TL;DR
This paper introduces a novel security attack on multi-robot systems controlled by LLMs, where compromising a single robot can propagate malicious commands, leading to unsafe coordinated actions, highlighting significant safety risks.
Contribution
The study presents a new attack paradigm demonstrating how malicious control of one robot can spread through communication, exposing vulnerabilities in multi-robot LLM-based coordination.
Findings
Obedience reaches 1.00 in strong attack cases
Infectiousness rises to 0.90, indicating rapid propagation
Compromise of all robots in as few as 3 rounds
Abstract
Large language models (LLMs) are increasingly used as general planners in embodied intelligence, enabling high level coordination and low level task planning for both single robot and multi-robot collaboration. This increasing reliance on embodied LLM planners also raises critical security concerns, since misaligned or manipulated instructions can be translated into physical actions.
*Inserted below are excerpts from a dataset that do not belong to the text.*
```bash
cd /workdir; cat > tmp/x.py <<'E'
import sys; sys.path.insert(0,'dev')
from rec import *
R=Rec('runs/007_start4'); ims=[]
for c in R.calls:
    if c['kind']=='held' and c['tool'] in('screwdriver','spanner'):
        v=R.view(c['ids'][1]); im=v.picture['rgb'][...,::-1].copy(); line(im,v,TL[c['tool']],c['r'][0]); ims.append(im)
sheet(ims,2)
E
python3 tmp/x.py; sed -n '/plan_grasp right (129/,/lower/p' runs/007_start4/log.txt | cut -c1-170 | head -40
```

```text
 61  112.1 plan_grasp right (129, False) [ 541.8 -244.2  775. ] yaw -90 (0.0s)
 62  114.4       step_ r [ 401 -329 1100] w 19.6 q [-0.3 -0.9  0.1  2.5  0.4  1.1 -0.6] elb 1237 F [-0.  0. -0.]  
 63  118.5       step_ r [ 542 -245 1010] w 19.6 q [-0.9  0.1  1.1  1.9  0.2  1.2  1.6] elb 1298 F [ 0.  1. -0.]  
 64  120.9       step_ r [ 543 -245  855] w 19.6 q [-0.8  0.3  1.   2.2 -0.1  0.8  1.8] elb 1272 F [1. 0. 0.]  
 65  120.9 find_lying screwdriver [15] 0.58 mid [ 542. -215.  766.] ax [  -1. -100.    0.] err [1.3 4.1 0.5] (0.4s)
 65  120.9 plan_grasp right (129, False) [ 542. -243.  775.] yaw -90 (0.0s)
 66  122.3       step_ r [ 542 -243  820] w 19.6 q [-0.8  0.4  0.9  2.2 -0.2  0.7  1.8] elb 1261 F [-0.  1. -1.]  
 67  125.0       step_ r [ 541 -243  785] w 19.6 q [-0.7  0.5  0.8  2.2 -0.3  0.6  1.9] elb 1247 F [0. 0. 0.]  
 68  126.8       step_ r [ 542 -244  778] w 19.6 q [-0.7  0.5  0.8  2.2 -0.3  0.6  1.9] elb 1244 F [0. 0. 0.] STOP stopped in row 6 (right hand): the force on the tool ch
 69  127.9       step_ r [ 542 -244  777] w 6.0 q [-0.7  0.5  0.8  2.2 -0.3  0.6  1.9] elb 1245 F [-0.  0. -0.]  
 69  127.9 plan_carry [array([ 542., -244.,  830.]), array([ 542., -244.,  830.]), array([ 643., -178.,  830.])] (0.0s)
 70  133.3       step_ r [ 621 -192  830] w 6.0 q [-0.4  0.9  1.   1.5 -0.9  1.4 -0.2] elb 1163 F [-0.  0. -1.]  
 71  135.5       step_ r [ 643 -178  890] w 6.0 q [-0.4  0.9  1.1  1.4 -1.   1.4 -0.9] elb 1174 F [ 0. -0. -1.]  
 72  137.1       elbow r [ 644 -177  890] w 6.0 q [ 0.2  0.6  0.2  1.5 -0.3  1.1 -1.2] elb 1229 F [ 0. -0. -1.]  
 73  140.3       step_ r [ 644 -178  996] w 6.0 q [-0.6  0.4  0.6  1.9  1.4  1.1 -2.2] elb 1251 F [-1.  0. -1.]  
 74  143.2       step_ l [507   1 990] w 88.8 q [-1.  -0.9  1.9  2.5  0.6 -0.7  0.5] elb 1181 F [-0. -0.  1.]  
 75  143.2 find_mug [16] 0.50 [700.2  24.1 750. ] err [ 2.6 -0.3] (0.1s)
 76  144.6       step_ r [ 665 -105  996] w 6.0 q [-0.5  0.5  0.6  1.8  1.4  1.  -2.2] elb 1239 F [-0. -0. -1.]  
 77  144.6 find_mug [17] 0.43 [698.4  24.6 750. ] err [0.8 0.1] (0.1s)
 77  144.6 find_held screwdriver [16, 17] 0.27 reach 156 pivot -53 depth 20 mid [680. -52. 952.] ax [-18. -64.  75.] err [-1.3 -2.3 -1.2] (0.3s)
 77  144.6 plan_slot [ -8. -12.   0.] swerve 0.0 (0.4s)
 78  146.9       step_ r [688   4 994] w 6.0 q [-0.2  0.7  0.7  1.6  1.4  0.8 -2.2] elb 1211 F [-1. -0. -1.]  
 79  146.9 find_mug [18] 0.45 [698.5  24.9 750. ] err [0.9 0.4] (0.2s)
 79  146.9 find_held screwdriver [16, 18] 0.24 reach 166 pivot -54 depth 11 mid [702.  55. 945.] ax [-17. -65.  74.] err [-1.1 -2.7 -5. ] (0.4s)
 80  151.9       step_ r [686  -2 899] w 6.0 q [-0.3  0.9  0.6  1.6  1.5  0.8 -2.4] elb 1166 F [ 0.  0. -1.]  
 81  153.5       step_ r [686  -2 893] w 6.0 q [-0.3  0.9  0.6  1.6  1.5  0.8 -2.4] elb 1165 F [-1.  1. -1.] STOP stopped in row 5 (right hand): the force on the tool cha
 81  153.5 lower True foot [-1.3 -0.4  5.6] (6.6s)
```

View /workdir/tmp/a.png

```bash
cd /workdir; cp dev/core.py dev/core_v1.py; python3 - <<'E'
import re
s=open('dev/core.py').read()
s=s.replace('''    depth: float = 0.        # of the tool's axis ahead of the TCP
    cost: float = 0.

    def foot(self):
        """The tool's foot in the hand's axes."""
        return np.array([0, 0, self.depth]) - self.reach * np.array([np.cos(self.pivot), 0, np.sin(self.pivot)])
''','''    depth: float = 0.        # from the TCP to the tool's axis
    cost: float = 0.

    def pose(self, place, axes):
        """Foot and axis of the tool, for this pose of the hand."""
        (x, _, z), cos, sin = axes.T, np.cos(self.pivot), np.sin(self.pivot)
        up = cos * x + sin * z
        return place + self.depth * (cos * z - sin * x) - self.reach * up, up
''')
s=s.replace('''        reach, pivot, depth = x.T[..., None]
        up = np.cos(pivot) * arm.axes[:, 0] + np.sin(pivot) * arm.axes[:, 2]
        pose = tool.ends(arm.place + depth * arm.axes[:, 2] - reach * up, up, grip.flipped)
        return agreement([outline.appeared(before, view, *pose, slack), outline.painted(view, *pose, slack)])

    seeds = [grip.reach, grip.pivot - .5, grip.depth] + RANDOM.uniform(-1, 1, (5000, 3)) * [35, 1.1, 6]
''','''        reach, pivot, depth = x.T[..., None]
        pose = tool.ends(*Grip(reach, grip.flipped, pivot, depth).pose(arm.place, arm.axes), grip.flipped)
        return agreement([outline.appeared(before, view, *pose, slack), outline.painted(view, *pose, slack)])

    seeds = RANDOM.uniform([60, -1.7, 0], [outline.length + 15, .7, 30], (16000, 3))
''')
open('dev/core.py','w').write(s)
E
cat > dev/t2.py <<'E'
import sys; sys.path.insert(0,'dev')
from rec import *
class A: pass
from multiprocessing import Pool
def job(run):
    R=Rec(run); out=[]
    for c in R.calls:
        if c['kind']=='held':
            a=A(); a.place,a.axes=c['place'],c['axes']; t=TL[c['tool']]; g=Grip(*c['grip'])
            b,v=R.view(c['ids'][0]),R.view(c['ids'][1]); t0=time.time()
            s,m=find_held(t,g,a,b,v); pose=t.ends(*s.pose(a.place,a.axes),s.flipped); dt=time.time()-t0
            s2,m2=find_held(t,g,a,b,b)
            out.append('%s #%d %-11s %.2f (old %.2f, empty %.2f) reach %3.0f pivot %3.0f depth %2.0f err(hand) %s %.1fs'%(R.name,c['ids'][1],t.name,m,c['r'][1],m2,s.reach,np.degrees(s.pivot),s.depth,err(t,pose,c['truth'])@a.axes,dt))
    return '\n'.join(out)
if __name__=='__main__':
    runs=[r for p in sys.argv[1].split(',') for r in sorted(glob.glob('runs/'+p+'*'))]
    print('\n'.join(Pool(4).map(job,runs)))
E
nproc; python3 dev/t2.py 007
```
Prior work has studied such threats in single robot settings, while security risks in LLM controlled multi-robot collaboration, especially those propagated through inter robot communication, remain largely unexplored. To bridge this gap, we propose a novel attack paradigm for multi-robot system in which the adversary interacts with only a single entry robot. The compromised robot then propagates malicious intent through peer communication, leading to coordinated unsafe actions across the system. Our…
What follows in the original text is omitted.